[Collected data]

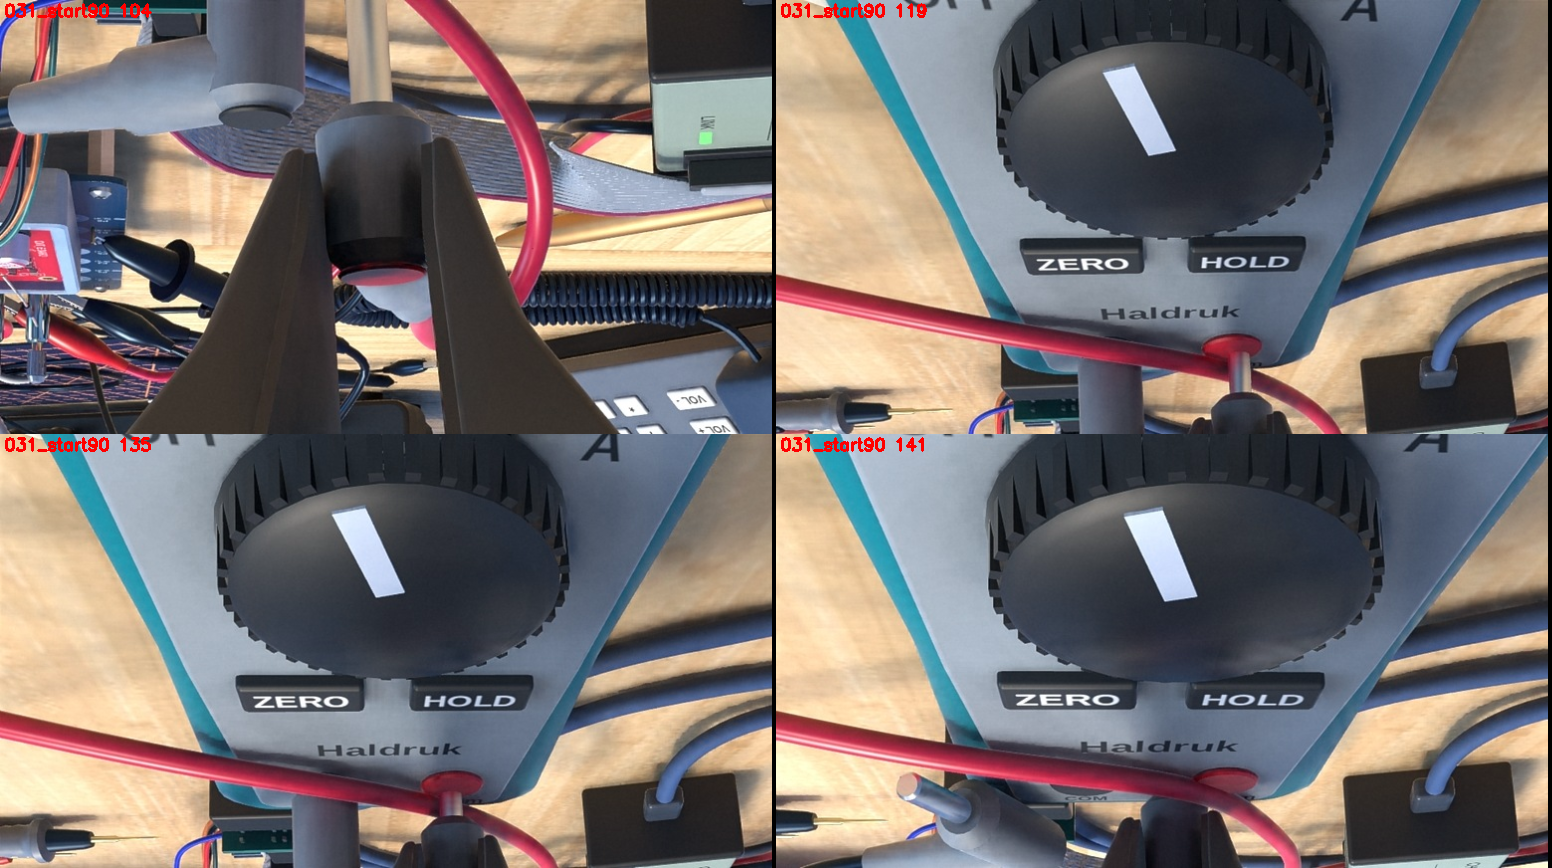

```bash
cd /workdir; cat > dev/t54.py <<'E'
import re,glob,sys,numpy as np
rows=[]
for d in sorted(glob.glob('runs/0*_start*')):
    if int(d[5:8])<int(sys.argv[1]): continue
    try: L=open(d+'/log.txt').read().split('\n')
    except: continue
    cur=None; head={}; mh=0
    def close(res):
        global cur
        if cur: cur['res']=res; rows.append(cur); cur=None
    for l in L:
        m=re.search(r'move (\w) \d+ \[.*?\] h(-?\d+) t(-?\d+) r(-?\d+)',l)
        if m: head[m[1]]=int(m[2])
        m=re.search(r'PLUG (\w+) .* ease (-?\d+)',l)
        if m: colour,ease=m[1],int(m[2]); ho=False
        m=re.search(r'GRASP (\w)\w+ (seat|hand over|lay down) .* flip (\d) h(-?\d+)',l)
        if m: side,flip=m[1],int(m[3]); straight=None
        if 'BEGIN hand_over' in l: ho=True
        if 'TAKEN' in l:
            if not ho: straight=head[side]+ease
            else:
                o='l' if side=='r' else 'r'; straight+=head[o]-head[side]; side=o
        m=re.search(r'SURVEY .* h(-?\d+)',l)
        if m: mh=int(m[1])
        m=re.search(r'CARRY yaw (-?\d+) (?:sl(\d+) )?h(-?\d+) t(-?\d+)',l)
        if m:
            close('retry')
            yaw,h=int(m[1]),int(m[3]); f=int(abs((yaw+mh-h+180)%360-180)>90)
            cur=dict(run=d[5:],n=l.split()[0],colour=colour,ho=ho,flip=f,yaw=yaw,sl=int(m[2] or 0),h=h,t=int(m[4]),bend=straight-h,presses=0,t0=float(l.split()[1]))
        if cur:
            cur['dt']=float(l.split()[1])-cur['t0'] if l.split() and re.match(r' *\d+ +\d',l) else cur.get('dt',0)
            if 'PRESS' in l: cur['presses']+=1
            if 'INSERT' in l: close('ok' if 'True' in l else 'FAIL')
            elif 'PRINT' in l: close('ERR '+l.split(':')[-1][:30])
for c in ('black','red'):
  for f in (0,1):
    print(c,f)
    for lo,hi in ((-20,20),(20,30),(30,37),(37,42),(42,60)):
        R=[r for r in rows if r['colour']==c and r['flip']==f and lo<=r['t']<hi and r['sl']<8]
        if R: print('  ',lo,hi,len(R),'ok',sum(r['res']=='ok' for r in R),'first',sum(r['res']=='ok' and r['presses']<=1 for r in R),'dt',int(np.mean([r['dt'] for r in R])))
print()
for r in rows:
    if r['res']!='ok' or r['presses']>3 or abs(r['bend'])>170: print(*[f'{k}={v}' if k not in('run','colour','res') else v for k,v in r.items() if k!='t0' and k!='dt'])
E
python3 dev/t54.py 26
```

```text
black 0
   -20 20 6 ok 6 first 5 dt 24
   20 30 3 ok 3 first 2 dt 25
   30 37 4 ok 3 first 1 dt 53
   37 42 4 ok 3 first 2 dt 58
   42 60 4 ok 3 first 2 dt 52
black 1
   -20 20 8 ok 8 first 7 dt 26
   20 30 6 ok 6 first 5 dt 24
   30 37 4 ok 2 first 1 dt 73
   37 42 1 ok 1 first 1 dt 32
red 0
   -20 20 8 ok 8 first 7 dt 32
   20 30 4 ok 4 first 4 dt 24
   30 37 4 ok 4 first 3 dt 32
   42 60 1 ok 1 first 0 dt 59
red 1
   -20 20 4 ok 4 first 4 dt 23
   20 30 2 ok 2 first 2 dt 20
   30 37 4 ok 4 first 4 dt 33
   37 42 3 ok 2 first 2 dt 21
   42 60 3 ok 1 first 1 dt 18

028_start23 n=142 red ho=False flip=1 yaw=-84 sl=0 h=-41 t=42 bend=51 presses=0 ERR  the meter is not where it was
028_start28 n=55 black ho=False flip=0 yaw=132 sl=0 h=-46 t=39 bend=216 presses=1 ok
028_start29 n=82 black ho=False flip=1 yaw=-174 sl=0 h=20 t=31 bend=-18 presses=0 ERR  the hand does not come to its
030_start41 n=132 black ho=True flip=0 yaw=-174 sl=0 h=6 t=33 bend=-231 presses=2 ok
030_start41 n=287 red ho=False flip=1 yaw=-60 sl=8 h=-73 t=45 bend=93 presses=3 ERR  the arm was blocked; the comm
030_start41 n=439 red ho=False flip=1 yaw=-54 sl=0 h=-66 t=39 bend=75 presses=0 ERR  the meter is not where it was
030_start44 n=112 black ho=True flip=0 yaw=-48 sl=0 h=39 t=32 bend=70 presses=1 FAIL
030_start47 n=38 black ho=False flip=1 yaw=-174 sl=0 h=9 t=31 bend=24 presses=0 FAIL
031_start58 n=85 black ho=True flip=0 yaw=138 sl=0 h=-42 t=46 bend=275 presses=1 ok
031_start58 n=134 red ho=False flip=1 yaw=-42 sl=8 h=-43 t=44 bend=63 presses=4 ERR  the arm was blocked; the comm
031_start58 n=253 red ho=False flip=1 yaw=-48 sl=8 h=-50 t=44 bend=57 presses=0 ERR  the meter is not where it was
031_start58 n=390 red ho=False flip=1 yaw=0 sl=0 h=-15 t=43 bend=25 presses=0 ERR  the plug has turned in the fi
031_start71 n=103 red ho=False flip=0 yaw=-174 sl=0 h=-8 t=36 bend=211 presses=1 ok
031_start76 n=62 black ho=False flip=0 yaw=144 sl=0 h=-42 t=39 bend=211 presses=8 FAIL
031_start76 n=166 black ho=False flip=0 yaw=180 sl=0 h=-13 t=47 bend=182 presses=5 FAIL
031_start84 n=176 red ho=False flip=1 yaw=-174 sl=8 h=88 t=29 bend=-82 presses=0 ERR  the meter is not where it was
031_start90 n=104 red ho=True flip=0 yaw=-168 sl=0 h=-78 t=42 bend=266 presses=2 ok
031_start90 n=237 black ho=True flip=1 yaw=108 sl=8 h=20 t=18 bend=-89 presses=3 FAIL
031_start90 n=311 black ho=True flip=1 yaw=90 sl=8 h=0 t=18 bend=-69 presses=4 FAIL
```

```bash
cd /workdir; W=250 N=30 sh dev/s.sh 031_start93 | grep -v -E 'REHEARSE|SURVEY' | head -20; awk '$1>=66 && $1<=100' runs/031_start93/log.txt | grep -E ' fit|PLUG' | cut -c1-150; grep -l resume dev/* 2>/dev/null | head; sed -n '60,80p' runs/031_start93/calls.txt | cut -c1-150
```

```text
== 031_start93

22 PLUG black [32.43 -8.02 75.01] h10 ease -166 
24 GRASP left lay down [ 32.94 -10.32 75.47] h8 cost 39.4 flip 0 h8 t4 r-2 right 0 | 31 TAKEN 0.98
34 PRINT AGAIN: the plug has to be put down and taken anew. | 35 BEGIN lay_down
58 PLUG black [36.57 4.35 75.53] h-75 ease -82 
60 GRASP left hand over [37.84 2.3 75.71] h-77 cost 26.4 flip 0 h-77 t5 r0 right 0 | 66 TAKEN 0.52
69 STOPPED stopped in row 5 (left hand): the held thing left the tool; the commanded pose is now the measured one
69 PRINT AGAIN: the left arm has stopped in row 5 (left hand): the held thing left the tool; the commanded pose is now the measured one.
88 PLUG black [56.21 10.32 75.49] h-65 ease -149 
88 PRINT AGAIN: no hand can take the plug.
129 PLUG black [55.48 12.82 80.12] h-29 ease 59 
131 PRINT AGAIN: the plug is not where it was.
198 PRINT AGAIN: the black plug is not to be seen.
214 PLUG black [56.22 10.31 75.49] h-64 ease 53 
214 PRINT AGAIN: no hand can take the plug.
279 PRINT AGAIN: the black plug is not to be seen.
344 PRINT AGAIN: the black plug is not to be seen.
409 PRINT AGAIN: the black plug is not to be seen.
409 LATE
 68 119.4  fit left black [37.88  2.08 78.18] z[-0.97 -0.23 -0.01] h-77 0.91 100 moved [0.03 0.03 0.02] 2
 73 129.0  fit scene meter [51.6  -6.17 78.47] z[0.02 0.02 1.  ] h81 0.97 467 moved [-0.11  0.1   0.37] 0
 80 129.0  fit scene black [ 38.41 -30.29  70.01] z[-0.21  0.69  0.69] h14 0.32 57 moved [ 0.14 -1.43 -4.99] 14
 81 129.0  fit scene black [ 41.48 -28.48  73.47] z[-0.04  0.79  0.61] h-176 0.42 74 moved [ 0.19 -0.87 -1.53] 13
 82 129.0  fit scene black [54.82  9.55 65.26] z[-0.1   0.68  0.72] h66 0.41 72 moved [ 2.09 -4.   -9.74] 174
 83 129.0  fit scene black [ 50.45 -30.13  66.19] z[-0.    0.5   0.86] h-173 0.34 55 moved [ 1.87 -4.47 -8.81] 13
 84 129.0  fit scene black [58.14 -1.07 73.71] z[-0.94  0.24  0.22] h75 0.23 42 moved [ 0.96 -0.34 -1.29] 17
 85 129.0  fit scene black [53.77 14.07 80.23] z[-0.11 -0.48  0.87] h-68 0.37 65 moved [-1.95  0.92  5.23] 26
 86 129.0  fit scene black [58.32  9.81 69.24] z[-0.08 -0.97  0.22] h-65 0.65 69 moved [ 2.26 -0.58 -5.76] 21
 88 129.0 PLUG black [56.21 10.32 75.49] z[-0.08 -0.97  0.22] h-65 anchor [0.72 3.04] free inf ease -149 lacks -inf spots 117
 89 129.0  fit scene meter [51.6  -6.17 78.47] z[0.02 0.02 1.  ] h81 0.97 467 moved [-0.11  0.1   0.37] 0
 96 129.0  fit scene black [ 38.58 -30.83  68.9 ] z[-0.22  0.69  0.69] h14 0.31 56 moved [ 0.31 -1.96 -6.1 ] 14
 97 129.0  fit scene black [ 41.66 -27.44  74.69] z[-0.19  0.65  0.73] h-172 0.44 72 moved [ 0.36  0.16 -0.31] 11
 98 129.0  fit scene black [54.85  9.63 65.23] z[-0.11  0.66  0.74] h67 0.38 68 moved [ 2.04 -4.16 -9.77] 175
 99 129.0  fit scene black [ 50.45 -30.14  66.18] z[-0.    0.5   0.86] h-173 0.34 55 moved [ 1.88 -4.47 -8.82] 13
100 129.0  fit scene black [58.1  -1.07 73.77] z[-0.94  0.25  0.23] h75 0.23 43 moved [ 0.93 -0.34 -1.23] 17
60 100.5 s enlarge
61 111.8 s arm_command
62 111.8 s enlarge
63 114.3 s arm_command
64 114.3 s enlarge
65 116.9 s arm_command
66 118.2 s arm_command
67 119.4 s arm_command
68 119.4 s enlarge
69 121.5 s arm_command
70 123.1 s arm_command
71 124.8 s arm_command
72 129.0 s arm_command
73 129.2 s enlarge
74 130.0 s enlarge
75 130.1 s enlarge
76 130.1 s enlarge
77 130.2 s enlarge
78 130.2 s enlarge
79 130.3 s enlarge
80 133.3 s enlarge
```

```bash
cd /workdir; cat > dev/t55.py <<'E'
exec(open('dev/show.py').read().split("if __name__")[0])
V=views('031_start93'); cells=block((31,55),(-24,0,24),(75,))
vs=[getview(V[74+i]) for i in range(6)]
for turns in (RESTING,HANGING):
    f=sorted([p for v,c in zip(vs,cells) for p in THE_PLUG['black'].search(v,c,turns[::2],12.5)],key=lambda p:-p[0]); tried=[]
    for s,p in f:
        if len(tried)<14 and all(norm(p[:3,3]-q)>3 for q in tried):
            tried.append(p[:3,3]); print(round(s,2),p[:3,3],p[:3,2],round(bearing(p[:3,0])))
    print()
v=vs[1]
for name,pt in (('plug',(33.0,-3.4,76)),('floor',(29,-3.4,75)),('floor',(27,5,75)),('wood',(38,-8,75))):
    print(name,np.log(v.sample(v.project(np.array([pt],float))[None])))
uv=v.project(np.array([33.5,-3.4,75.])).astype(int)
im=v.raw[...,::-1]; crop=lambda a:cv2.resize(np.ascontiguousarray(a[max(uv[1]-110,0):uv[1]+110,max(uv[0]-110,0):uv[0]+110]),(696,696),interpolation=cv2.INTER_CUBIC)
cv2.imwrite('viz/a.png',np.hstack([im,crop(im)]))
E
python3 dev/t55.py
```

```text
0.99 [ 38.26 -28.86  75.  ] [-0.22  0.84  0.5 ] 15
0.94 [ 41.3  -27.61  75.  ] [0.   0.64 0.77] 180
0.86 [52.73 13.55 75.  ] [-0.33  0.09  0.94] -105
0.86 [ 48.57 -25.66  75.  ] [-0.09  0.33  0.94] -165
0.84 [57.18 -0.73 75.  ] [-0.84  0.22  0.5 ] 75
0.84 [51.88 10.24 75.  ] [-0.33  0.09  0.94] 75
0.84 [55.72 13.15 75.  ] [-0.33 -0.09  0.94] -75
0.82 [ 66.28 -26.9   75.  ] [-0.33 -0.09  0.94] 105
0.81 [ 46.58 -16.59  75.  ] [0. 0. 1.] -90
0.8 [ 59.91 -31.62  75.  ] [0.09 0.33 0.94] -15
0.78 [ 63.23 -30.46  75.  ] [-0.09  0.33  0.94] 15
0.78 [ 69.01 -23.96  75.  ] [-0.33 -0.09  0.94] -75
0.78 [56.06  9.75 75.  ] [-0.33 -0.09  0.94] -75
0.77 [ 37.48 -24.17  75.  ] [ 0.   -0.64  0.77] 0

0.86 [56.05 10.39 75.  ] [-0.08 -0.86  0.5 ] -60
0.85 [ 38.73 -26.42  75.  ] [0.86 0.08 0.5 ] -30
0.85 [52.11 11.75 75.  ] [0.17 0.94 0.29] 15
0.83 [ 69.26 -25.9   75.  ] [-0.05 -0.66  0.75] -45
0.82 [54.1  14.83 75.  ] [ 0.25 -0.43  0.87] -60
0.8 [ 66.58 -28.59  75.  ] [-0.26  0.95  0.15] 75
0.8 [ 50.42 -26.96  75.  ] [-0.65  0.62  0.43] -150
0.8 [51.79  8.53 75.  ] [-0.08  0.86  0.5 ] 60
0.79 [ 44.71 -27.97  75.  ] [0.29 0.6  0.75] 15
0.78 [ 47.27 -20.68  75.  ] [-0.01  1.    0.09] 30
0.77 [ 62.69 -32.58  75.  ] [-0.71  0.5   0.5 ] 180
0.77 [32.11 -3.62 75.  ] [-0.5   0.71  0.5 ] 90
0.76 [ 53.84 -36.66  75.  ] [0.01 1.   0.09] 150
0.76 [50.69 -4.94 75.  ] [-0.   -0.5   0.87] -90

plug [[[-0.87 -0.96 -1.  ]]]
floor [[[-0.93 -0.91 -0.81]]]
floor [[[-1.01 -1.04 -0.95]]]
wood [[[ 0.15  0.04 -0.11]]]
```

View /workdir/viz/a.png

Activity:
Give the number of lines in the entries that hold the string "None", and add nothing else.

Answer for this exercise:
4